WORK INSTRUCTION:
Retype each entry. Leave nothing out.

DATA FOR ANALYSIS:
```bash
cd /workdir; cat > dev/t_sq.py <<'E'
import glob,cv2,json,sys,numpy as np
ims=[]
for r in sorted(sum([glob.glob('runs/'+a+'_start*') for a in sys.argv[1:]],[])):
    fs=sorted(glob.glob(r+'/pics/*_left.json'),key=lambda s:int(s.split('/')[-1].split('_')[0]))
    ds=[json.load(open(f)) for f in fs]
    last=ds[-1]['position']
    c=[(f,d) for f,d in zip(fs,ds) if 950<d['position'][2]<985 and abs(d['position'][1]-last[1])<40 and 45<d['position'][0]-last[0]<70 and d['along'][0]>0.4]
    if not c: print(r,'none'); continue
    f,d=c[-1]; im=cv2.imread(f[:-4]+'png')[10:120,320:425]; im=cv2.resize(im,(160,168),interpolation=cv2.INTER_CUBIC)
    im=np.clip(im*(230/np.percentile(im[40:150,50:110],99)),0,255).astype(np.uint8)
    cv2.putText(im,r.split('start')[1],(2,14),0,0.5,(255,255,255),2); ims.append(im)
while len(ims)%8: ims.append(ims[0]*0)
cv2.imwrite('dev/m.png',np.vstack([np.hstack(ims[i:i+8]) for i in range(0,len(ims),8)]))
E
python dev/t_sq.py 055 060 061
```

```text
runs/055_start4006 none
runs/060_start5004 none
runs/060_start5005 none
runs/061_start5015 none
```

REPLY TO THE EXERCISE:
```bash
cd /workdir; cat > dev/t_sq.py <<'E'
import glob,cv2,json,sys,numpy as np
ims=[]
for r in sorted(sum([glob.glob('runs/'+a+'_start*') for a in sys.argv[1:]],[])):
    fs=sorted(glob.glob(r+'/pics/*_left.json'),key=lambda s:int(s.split('/')[-1].split('_')[0]))
    ds=[json.load(open(f)) for f in fs]
    last=ds[-1]['position']
    c=[(f,d) for f,d in zip(fs,ds) if 950<d['position'][2]<985 and abs(d['position'][1]-last[1])<40 and 45<d['position'][0]-last[0]<70 and d['along'][0]>0.4]
    if not c: print(r,'none'); continue
    f,d=c[-1]; im=cv2.imread(f[:-4]+'png')[10:120,320:425]; im=cv2.resize(im,(160,168),interpolation=cv2.INTER_CUBIC)
    im=np.clip(im*(230/np.percentile(im[40:150,50:110],99)),0,255).astype(np.uint8)
    cv2.putText(im,r.split('start')[1],(2,14),0,0.5,(255,255,255),2); ims.append(im)
while len(ims)%8: ims.append(ims[0]*0)
cv2.imwrite('dev/m.png',np.vstack([np.hstack(ims[i:i+8]) for i in range(0,len(ims),8)]))
E
python dev/t_sq.py 055 060 061
```

```text
runs/055_start4006 none
runs/060_start5004 none
runs/060_start5005 none
runs/061_start5015 none
```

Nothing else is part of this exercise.